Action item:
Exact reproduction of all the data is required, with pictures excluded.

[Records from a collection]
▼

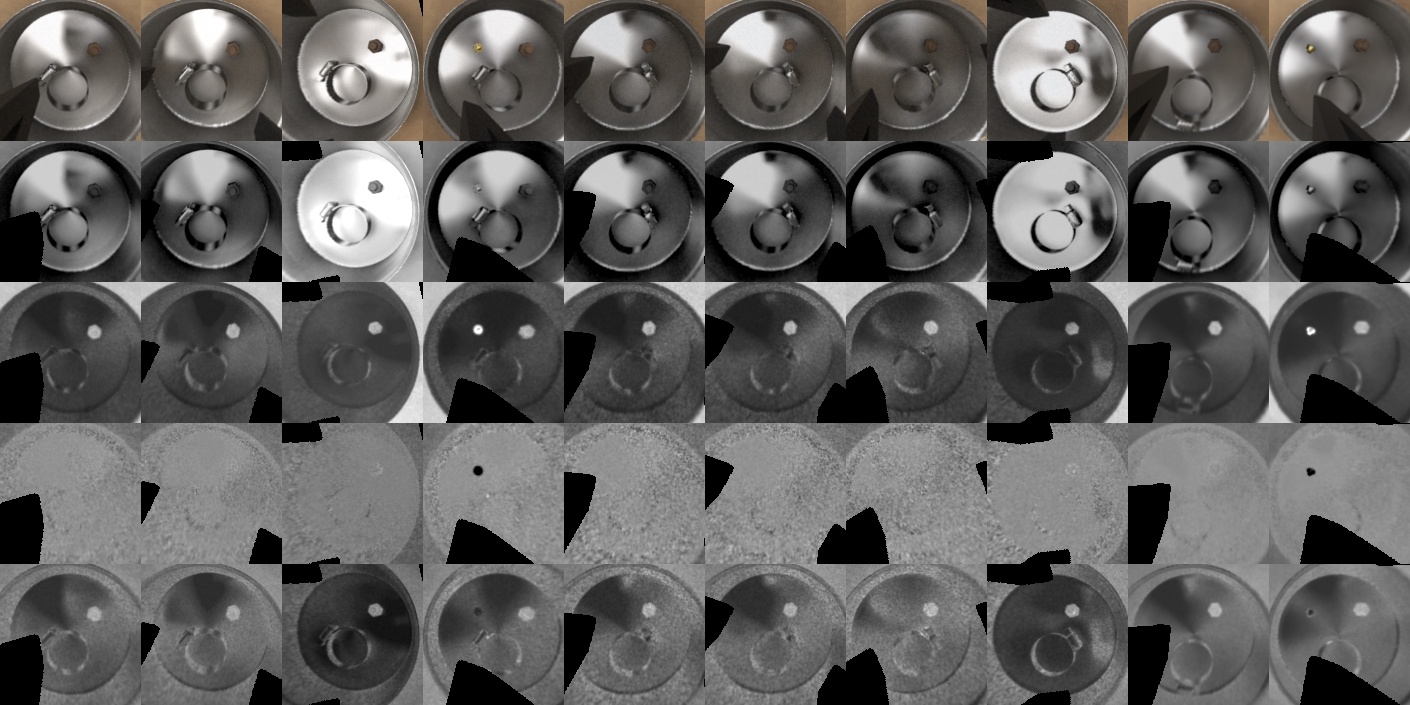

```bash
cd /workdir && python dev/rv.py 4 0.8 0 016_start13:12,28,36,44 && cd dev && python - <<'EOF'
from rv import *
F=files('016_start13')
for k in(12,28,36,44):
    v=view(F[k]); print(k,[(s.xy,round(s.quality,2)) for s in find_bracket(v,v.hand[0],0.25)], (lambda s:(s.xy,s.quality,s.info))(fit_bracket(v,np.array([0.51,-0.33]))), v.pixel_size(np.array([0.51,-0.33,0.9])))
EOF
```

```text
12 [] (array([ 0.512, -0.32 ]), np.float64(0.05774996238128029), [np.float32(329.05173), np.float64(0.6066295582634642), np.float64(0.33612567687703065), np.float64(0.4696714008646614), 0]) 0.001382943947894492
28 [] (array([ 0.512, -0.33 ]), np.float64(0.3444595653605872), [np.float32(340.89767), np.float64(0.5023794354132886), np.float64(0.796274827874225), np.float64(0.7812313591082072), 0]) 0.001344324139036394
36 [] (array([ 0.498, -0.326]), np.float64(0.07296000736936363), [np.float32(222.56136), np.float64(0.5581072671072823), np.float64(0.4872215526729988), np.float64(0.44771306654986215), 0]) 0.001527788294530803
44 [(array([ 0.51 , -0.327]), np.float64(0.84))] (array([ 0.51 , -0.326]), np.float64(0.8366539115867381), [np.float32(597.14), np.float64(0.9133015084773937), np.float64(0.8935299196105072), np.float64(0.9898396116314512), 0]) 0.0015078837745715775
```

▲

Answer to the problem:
```bash
cd /workdir && python dev/rv.py 4 0.8 0 016_start13:12,28,36,44 && cd dev && python - <<'EOF'
from rv import *
F=files('016_start13')
for k in(12,28,36,44):
    v=view(F[k]); print(k,[(s.xy,round(s.quality,2)) for s in find_bracket(v,v.hand[0],0.25)], (lambda s:(s.xy,s.quality,s.info))(fit_bracket(v,np.array([0.51,-0.33]))), v.pixel_size(np.array([0.51,-0.33,0.9])))
EOF
```

```text
12 [] (array([ 0.512, -0.32 ]), np.float64(0.05774996238128029), [np.float32(329.05173), np.float64(0.6066295582634642), np.float64(0.33612567687703065), np.float64(0.4696714008646614), 0]) 0.001382943947894492
28 [] (array([ 0.512, -0.33 ]), np.float64(0.3444595653605872), [np.float32(340.89767), np.float64(0.5023794354132886), np.float64(0.796274827874225), np.float64(0.7812313591082072), 0]) 0.001344324139036394
36 [] (array([ 0.498, -0.326]), np.float64(0.07296000736936363), [np.float32(222.56136), np.float64(0.5581072671072823), np.float64(0.4872215526729988), np.float64(0.44771306654986215), 0]) 0.001527788294530803
44 [(array([ 0.51 , -0.327]), np.float64(0.84))] (array([ 0.51 , -0.326]), np.float64(0.8366539115867381), [np.float32(597.14), np.float64(0.9133015084773937), np.float64(0.8935299196105072), np.float64(0.9898396116314512), 0]) 0.0015078837745715775
```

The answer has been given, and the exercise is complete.